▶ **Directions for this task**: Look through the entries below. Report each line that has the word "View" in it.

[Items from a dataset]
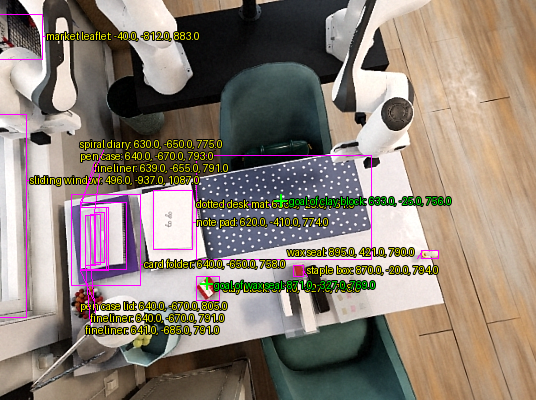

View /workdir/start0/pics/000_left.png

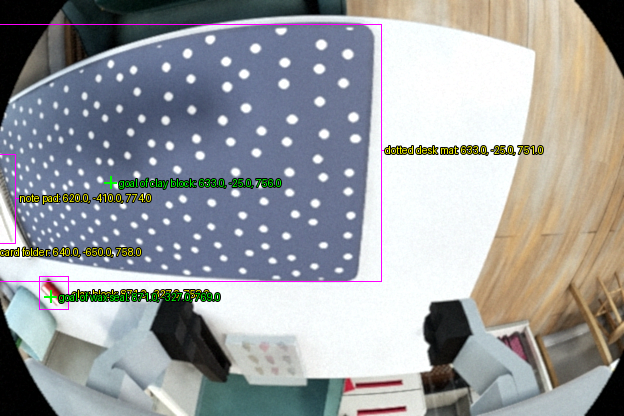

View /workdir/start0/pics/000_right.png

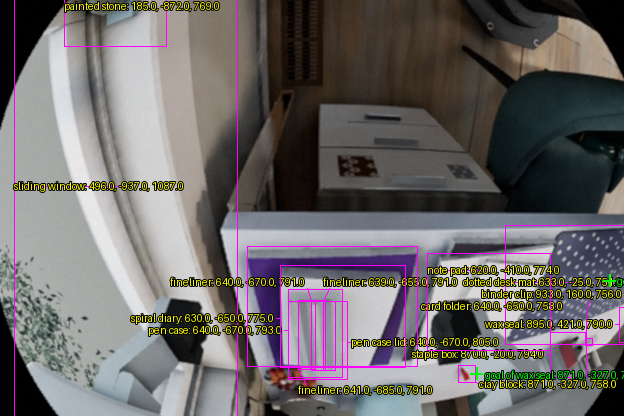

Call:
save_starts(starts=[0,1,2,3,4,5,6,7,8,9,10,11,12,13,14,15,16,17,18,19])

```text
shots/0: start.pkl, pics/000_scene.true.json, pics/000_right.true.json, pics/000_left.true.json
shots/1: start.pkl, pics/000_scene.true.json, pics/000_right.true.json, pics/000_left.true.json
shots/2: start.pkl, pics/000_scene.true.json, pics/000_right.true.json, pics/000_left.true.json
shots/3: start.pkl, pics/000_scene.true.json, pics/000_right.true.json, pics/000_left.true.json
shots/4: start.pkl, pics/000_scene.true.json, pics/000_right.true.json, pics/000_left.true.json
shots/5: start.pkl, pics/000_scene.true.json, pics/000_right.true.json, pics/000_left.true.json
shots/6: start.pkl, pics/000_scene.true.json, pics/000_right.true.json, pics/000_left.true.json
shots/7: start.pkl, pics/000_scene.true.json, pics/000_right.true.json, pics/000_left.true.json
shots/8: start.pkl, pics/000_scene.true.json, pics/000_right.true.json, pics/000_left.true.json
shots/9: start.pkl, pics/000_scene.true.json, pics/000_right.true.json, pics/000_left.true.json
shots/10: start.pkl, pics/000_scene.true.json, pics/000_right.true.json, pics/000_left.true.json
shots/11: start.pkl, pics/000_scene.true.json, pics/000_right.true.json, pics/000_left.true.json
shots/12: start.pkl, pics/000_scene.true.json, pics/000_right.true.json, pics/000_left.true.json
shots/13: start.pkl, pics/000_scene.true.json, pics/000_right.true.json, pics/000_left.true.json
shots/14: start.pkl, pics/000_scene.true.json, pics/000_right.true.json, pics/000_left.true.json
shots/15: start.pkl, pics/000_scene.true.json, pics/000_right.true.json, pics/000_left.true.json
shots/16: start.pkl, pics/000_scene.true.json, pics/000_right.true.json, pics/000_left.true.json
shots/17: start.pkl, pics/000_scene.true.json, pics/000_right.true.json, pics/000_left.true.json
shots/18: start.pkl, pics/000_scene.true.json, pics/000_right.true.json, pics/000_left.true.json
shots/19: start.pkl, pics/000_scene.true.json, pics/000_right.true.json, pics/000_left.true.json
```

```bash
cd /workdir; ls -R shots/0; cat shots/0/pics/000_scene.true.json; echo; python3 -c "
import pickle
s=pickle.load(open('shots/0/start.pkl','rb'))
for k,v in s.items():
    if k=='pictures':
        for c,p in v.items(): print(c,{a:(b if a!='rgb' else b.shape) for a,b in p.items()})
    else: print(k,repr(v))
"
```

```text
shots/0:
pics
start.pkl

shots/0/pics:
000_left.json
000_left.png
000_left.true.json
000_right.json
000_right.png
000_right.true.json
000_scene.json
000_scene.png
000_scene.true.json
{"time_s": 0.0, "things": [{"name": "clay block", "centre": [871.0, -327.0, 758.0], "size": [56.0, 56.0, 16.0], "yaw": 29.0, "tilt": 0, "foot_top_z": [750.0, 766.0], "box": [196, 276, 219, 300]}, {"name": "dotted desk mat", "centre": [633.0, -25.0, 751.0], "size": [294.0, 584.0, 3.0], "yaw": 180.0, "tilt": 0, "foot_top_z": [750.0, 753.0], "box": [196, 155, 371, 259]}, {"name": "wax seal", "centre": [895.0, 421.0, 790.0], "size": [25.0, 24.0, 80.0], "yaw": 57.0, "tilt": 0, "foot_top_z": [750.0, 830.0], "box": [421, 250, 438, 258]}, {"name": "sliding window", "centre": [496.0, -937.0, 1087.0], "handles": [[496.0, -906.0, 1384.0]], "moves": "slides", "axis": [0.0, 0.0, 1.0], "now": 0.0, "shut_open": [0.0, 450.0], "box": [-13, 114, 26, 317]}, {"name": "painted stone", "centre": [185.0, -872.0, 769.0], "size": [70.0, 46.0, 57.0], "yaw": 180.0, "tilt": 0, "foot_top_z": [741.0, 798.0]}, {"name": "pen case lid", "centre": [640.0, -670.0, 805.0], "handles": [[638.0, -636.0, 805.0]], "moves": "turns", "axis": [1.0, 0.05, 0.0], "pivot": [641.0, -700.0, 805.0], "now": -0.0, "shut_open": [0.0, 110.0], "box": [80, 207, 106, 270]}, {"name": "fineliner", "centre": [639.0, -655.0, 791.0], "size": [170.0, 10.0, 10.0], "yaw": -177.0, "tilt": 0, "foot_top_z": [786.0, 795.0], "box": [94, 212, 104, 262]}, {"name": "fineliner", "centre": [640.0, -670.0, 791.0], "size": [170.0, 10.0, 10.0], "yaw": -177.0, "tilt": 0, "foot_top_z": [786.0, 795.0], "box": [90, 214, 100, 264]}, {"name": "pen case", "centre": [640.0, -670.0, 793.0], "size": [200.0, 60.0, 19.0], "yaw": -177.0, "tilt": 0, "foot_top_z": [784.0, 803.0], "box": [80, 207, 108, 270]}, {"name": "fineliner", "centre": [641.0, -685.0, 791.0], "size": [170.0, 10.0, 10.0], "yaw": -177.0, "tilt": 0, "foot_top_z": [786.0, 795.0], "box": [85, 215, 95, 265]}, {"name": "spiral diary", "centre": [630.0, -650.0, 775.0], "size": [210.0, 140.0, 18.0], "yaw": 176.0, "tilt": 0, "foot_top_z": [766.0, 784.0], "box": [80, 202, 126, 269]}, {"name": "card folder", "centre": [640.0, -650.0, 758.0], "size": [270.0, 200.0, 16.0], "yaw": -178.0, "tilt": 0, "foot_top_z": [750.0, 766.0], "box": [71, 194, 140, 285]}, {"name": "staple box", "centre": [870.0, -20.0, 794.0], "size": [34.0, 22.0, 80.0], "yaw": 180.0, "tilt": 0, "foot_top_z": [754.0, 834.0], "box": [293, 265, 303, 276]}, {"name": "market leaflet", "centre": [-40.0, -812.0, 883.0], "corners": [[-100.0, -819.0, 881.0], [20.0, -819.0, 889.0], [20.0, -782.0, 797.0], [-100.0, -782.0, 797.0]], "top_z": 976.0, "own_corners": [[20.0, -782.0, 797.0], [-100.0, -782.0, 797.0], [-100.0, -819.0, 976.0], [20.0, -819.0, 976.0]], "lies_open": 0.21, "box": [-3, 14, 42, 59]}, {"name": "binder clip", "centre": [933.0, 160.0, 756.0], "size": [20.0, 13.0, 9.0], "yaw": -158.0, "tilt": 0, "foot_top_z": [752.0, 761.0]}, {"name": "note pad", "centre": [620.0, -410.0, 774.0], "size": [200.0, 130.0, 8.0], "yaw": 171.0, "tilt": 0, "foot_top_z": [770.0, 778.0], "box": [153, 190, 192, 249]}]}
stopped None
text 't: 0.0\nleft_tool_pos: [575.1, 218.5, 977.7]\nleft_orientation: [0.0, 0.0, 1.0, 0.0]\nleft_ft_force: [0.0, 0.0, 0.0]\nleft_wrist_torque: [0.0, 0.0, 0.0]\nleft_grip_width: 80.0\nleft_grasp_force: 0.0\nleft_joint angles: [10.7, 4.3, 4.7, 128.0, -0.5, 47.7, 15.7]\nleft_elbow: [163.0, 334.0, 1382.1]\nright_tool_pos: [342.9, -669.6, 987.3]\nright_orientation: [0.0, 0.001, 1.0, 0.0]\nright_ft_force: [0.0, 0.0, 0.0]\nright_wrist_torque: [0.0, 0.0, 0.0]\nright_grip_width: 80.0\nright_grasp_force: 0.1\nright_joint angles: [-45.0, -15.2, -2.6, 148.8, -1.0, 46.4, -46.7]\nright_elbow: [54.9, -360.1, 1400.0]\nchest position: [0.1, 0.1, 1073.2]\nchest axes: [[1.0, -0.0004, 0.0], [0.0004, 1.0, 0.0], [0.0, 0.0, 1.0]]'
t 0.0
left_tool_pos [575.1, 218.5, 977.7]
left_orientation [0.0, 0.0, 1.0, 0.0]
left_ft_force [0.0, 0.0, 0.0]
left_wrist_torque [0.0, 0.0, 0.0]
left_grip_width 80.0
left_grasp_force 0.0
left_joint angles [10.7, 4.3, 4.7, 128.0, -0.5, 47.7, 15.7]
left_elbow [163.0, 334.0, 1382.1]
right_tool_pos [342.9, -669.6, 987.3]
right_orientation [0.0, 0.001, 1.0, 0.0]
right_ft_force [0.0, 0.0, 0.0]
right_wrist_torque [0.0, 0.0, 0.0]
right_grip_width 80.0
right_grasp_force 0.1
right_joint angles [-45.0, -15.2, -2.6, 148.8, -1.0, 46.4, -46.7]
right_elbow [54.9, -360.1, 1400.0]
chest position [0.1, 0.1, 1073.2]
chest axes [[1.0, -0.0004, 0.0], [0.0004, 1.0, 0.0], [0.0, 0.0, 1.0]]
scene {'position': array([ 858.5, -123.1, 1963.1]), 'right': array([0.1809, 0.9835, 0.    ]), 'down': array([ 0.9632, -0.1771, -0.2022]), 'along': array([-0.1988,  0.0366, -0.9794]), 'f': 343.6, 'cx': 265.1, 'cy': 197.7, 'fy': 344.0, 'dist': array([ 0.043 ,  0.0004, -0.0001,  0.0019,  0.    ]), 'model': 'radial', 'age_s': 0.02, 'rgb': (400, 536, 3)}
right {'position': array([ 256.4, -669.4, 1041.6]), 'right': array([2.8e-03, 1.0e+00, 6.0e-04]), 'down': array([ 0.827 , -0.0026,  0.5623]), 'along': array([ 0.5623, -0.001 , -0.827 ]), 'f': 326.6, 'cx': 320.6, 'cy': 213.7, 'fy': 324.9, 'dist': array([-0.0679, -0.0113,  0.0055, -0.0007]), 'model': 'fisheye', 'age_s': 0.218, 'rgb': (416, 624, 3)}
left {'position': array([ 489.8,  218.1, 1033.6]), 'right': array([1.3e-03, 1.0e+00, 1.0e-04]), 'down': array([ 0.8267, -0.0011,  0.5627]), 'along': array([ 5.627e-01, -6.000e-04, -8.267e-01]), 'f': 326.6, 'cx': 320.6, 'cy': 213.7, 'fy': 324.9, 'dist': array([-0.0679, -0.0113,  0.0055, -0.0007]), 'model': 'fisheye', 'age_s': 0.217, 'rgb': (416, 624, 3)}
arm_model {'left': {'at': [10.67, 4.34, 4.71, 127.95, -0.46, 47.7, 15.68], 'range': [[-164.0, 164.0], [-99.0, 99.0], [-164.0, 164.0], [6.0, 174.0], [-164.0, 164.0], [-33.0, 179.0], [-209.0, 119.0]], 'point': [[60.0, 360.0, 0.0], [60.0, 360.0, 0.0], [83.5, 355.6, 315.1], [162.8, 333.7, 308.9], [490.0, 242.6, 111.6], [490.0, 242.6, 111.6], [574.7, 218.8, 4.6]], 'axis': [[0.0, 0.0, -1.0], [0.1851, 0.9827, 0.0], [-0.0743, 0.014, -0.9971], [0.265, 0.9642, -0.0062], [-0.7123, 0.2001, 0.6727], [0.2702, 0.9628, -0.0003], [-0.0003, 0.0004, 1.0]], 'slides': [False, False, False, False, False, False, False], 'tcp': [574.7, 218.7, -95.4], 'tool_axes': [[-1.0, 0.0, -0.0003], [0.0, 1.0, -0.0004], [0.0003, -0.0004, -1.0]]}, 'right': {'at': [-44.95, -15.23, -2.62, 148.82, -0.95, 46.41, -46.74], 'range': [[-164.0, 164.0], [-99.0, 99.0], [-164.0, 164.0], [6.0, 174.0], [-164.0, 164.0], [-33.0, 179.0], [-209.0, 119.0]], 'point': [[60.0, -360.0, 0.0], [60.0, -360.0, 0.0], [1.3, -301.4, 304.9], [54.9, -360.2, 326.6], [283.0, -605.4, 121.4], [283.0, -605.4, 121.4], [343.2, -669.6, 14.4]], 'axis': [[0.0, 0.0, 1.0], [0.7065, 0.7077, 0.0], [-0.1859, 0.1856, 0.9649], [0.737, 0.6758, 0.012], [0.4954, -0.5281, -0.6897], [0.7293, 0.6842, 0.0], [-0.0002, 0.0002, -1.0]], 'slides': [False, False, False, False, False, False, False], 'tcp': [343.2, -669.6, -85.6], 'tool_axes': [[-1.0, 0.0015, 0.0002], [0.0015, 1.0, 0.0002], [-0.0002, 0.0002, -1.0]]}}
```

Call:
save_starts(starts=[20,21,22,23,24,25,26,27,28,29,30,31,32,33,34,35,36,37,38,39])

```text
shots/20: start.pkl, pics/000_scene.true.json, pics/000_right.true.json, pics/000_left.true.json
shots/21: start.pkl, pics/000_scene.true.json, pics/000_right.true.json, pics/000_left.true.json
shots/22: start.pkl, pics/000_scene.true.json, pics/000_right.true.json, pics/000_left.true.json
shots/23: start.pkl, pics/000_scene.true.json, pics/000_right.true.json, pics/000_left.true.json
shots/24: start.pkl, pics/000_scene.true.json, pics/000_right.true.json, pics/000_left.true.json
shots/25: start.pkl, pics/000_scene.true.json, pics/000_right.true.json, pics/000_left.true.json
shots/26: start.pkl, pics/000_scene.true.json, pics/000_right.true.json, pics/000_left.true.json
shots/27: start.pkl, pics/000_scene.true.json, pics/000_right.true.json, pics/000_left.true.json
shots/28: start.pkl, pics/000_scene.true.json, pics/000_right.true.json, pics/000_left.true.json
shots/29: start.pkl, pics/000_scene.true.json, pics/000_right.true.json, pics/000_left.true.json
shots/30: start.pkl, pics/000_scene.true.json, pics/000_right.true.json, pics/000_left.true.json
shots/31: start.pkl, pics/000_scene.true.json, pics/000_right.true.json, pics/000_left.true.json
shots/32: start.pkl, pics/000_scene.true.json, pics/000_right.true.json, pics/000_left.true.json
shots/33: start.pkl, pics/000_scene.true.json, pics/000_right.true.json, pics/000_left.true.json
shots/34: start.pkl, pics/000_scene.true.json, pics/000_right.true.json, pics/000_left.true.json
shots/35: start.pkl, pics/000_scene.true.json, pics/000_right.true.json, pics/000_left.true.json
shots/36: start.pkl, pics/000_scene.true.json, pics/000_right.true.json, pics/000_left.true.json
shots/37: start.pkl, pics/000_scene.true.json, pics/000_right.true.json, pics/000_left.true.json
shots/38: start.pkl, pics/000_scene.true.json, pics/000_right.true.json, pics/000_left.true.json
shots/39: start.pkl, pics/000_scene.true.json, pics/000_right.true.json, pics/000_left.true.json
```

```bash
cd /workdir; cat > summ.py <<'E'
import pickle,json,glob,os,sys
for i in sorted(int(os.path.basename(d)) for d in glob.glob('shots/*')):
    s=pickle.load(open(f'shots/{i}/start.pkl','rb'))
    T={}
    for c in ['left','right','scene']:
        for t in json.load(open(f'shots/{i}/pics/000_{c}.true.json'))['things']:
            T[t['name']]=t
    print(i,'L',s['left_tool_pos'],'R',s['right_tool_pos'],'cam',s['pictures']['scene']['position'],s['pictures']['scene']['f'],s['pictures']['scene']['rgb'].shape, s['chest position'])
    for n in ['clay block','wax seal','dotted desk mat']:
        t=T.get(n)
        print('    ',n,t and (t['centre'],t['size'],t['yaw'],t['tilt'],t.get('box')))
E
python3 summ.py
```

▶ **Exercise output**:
View /workdir/start0/pics/000_left.png
View /workdir/start0/pics/000_right.png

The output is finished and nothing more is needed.